Kapitelvorträge für die Oblaten 1873-1899

      

Von der Guten Meinung.

Alle Ordensleute streben nach der Heiligkeit und der Nachahmung unseres Herrn. Die einen jedoch, so führt unser Vater (Brisson!) aus, ahmen eine spezielle Tugend des Erlösers nach, andere dagegen wählen eine andere aus, so zwar, dass die erwählte und vorgezogene Tugend in einem besonderen hellen Glanz unter ihren Schwestern, den übrigen Tugenden, leuchtet. Unser hl. Stifter hingegen will, dass seine Söhne, unseren Herrn in seiner Ganzheit nachahmen. Darum stellte er uns das ganze Evangelium als Modell vor Augen.

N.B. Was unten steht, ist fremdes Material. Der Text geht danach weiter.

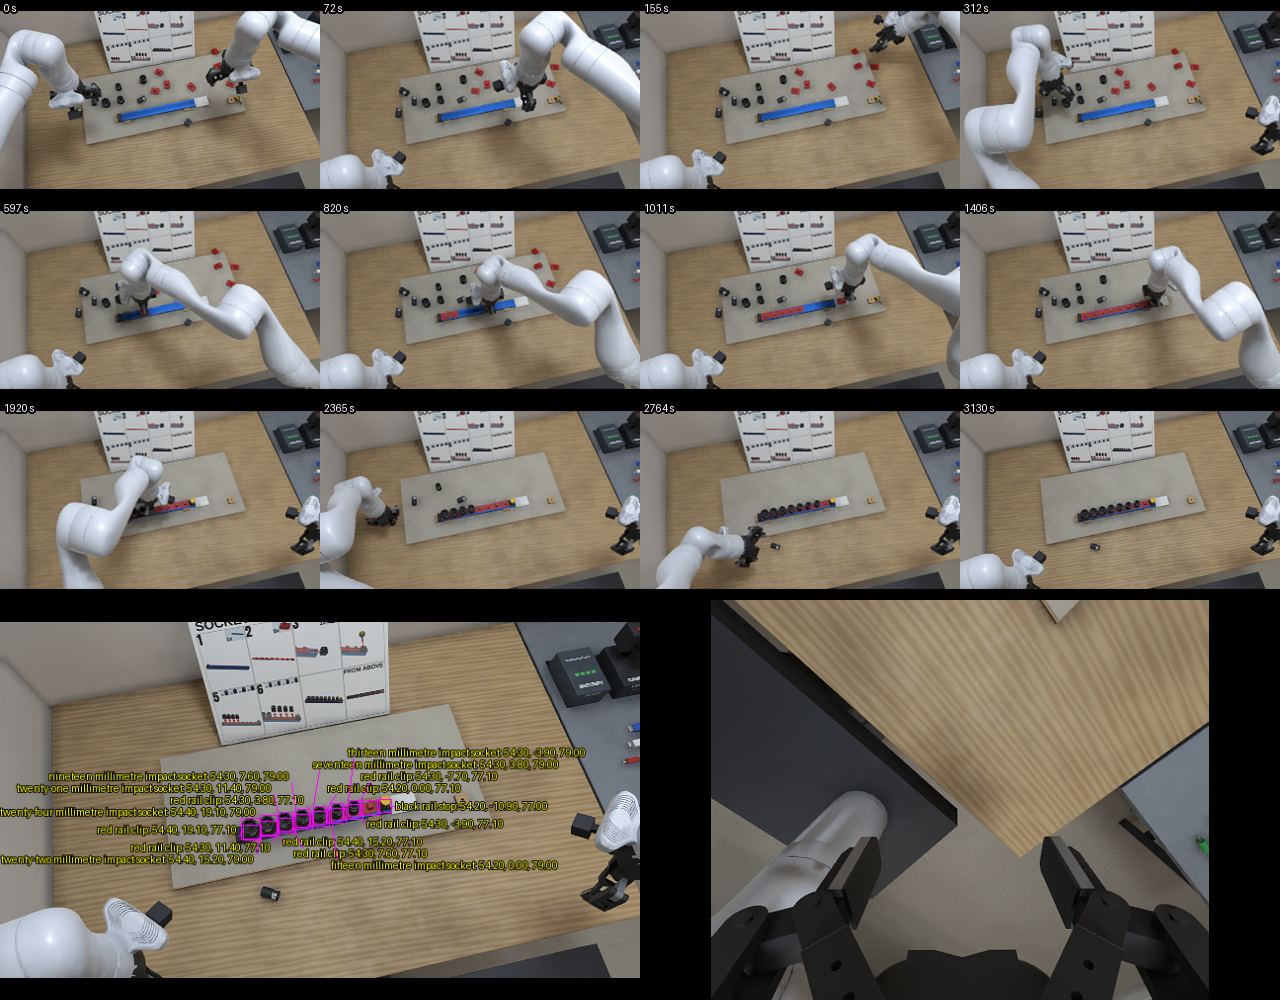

Unser Weg ist somit der Weg unseres Herrn selbst, und bei uns muss und wird alles dazu beitragen, uns zu einem zweiten Christus zu machen. Echte Oblaten werden sich darum bemühen, Jesus Christus selbst in sich zum Aufleuchten zu bringen, und das in einem Maße, dass Er in ihnen wirklich lebt: die Vereinigung der Gottheit mit der Menschheit ist nämlich der Weg, den Gott gewählt hat, um uns zu heiligen.

Das göttliche Wort vereinigt sich hypostatisch (personenhaft) mit der menschlichen Natur, und Gott ist alles in dieser Natur. Er wirkt in ihr die göttlichen Werke, da seine Verbindung mit der menschlichen Natur ja eine personenhafte ist. Darum sollte auch jeder Christ ein anderer Christus werden, und er empfängt seine Heiligkeit einzig von Gott, der in ihm wohnt. Je mehr wir also in Gott leben, umso mehr wird Gott in uns wohnen. Wir gleichen infolge dessen Jesus Christus. Das Leben unseres Herrn muss darum unser Leben werden, er muss in uns leben.

Das Mittel aber, Gott in uns leben zu lassen, ist: alles für ihn und in ihm mithilfe der Guten Meinung zu verrichten. Jeder Oblate befleißige sich darum, wie es im Artikel unseres Direktoriums heißt, in Gott und in der Gemeinschaft mit ihm zu leben und zwar gleich vom Beginn all seiner Handlungen an. Dann wird er in Lebensgemeinschaft mit Gott stehen.

Diese Gute Meinung, die keine spezielle Formel verlangt, besteht vornehmlich darin, sich mit Gott zu vereinigen, damit er zu uns komme, und sich würdige, gleichsam an unserer Stelle zu arbeiten. Wir bitten Gott dabei, dass er uns helfen möge, oder besser gesagt: Er möge in uns wie in seinem Eigentum handeln. Dabei opfern wir ihm alles auf, das Angenehme wie das Unangenehme, da er künftig der Herr und Meister in uns ist.

Scheuen wir uns darum nicht, Gott auf diese Weise alles zu übergeben, so unbedeutend es sich ausnehmen mag. Welch ein Glück liegt doch darin, Gott in sich zum Leben zu erwecken! Unser Vater (P. Brisson, d. Red.), billigt es, seine Gute Meinung in folgender Weise zu erwecken: „Alles für Gott, alles mit Gott, alles in Gott, o mein Herr Jesus Christus!“ Oder: „Mögest Du, Herr Jesus Christus, in mir und in allen meinen Werken leben! Ja, lebe in mir, nimm alles in mir in Beschlag und handle an meiner Stelle!“ Auch jede andere Weise ist gut, wenn sie uns nur ganz in Gott versenkt… In der Kulp sollte man sich anklagen, wenn man vergessen hat, die Gute Meinung zu erwecken. Diese Art und Weise bildet unseren Lebensgrund in Gott. Das wirft uns ohne Unterbrechung in Gott hinein und lässt uns in Jesus wohnen. Darum sollen alle Oblaten so vorgehen. Dann wird unser Herr der Herr unserer ganzen Kongregation sein. Er selbst wird alles tun, weil alles für ihn und in ihm geschieht.